I was suppose to be meeting him today for gym. It is something that we talked about last time which we will be going to gym together every Saturday. But then last night, he SMS'ed me telling me that it might need to be around 3pm only we can go for gym. He got to attend to the Astro crew to install Astro services to his room.
Yesterday, I did really jealous although I know I should not. He already spend the evening with me on Thursday, the very day he came back to KL. So it's fair that he spent full day for his boyfriend. But then knowing that they having dinner and I can't disturb him makes me feel a little uneasy. My selfish part come into action. The worst is actually this morning where he replied me that he is having brunch with his boyfriend. Maybe I take it as Saturday is my day kind of thing. Just forget it. It's stupid to thing about how I actually get jealous.

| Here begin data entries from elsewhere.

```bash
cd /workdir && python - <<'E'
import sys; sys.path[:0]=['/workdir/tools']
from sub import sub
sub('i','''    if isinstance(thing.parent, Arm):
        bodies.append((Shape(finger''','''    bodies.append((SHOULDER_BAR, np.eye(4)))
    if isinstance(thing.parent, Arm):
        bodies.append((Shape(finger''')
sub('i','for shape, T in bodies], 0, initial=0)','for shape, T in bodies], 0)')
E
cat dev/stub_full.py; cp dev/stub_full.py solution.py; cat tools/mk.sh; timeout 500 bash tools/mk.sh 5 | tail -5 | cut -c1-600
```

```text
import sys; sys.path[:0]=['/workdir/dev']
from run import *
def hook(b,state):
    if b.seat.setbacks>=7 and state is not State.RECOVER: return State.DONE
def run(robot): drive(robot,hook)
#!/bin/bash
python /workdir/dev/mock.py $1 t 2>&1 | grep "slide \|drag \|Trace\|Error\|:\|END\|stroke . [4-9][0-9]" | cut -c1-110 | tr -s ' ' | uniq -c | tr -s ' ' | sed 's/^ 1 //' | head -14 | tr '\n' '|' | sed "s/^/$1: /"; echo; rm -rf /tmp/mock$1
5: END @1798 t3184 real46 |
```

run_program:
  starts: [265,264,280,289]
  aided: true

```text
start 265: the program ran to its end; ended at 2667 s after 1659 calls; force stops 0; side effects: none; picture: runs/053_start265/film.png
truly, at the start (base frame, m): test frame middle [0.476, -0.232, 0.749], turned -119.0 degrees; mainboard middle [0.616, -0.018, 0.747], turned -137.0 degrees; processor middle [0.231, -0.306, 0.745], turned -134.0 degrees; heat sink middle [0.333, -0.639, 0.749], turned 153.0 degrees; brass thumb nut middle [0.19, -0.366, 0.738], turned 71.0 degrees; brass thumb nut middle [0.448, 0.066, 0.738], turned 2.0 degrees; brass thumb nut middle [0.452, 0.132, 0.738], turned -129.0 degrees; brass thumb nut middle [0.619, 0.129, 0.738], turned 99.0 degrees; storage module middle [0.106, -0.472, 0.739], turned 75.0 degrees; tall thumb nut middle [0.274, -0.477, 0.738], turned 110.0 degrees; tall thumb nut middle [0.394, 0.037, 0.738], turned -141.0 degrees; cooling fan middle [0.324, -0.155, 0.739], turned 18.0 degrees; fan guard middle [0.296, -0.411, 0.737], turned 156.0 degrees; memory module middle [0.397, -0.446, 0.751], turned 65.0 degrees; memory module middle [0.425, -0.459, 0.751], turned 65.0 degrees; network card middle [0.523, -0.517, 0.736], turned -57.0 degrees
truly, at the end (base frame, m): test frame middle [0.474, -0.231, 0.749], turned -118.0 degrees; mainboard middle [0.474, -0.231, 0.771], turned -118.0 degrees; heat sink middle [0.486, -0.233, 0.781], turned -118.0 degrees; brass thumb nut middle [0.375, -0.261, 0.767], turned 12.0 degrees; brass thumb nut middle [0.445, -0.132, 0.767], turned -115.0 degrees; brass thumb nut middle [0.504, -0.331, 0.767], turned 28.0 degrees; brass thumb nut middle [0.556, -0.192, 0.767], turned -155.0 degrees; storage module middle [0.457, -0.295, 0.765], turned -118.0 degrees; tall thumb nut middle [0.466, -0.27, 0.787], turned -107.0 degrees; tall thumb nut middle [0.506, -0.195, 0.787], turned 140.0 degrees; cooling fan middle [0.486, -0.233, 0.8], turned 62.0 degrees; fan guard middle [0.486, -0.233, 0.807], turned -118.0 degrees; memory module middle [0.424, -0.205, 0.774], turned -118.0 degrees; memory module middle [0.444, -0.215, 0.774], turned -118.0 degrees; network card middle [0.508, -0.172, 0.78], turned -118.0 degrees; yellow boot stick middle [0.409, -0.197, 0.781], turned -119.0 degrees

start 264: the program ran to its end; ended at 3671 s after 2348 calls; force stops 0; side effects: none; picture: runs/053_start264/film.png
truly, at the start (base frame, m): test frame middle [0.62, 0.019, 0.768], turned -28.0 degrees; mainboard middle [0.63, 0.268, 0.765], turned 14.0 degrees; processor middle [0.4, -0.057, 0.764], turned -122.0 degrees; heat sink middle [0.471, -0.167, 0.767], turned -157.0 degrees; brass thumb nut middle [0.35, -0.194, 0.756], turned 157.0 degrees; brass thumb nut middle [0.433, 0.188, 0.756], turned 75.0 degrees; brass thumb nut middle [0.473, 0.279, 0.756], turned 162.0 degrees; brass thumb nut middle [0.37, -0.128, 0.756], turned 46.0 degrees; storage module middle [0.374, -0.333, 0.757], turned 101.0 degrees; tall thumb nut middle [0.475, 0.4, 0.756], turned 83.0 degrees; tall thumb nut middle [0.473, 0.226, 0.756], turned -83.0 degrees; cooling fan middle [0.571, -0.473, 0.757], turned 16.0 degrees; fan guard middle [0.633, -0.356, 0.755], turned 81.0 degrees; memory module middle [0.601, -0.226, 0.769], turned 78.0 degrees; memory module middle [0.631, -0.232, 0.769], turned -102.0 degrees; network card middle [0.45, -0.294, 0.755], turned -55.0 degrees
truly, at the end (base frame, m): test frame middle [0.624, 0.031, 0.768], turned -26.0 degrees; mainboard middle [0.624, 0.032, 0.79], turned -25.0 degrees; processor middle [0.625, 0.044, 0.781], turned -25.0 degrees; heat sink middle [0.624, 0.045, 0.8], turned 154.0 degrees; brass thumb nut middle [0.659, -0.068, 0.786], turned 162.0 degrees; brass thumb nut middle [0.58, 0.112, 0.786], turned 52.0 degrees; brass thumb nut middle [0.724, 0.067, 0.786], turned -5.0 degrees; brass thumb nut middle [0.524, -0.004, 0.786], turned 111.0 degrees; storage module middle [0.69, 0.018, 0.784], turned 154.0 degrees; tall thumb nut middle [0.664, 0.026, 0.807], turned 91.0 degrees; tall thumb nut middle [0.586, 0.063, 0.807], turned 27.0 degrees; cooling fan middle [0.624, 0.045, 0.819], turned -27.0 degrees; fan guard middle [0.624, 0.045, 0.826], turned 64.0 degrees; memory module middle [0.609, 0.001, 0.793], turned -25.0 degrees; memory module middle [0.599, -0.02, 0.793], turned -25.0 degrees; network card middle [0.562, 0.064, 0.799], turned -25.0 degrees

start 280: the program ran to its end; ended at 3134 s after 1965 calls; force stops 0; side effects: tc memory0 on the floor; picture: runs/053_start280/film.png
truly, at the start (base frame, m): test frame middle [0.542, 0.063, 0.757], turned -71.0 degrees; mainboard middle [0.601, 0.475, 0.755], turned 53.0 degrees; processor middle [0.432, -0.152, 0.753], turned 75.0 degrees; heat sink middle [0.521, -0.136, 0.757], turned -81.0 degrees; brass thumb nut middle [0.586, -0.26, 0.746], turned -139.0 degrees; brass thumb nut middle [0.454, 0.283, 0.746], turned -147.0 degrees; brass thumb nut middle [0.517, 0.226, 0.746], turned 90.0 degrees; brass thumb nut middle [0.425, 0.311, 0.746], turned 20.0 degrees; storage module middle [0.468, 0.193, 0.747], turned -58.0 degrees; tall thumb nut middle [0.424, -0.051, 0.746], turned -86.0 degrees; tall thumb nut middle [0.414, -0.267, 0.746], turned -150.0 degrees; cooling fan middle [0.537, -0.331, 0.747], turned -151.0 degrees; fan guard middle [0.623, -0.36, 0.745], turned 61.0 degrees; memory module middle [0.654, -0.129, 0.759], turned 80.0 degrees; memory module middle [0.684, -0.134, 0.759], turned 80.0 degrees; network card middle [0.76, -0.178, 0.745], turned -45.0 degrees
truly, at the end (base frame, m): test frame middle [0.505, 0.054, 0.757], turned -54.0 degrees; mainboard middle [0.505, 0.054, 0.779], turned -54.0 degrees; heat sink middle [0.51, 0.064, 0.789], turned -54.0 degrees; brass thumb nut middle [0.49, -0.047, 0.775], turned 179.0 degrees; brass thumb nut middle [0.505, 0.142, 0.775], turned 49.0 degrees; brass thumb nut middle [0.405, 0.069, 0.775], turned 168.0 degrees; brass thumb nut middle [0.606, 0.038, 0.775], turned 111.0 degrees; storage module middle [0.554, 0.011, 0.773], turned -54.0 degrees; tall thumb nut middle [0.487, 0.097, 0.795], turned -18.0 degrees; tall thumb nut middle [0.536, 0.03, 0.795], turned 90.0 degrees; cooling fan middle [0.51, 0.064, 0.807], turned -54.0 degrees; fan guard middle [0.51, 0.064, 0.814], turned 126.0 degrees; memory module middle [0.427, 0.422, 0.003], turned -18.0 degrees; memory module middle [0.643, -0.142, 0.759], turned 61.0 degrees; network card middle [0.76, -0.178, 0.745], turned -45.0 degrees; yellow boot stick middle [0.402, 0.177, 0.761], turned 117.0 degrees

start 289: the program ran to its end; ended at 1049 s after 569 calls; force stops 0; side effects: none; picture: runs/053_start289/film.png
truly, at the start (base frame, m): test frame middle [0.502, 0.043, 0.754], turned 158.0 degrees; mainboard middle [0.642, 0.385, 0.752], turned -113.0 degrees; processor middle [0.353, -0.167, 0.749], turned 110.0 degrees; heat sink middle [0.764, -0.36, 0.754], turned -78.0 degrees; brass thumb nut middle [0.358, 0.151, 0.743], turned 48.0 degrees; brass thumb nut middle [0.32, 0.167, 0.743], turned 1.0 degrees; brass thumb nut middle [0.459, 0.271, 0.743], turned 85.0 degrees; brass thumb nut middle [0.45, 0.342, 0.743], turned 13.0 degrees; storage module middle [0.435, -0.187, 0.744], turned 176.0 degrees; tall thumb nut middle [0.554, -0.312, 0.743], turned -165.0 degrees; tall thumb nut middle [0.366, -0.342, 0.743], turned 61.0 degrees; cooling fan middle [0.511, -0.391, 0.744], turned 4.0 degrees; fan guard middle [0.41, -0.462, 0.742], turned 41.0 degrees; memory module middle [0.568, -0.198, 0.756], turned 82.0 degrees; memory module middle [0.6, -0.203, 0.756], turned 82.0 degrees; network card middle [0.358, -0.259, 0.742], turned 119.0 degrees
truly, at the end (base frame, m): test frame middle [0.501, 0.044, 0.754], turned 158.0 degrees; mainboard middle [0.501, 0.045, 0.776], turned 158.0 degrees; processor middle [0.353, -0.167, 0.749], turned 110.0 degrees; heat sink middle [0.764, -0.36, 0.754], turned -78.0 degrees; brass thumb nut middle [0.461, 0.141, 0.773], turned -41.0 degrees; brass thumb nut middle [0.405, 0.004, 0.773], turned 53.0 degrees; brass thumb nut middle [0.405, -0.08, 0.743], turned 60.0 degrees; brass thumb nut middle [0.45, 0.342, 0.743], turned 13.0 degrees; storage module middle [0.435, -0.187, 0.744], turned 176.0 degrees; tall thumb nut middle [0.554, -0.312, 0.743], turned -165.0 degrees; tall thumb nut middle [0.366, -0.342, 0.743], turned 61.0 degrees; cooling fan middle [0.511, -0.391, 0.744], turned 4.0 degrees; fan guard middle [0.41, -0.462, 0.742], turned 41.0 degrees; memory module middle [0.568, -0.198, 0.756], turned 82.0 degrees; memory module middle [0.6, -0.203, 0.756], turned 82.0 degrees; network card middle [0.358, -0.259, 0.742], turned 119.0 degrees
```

But then the worst thing of all is I think he can't accompany me at all today. The installation of Astro took longer time that he expected. So he told me that we cancel the workout session at gym and go for dinner instead. It's not a bad idea but then tomorrow is my sister's birthday. My mother already brought ticket of four for the whole family to catch a movie that my sister want to watch it most. It starts at 9pm. How am I going to having dinner with him if he told me to have it at 8pm?
So, he continues to be busy with his stuff and I guess he would not have time to see me too. Well, I have my family to entertain as well. Later when I'll busy to accompany my family, he will only be free to have dinner with me which I can't turn up to. I wonder after the show, will he spent some late hours with me? Or perhaps will he spent whole Sunday with me as compensation? There are things that I wanted to share with him and I do really miss him. Selfish me wanted him to accompany me as much as possible.
Just know Charles did call me awhile. He asked me why not I'm out yet? I told him that he is busy so perhaps the outing is cancel. Charles knows nothing about him but I told him that I love him even though I know he have boyfriend already. So he told me, maybe this is a sign of me not having the fate with him. Although it sounds superstitious, but then I do wonder, will my fate with him can last for a longer period. I do hope that we can last but at times I do believe that it is all depends on fate.
God have given me the chance to know him, to love him, to be with him, and I should be grateful. I know He loves me, but I don't know how much more time is He granted him to me for. I do hope for a longer period, but even if the days is short for me, all I pray for is just to have more time to spent and to be with him.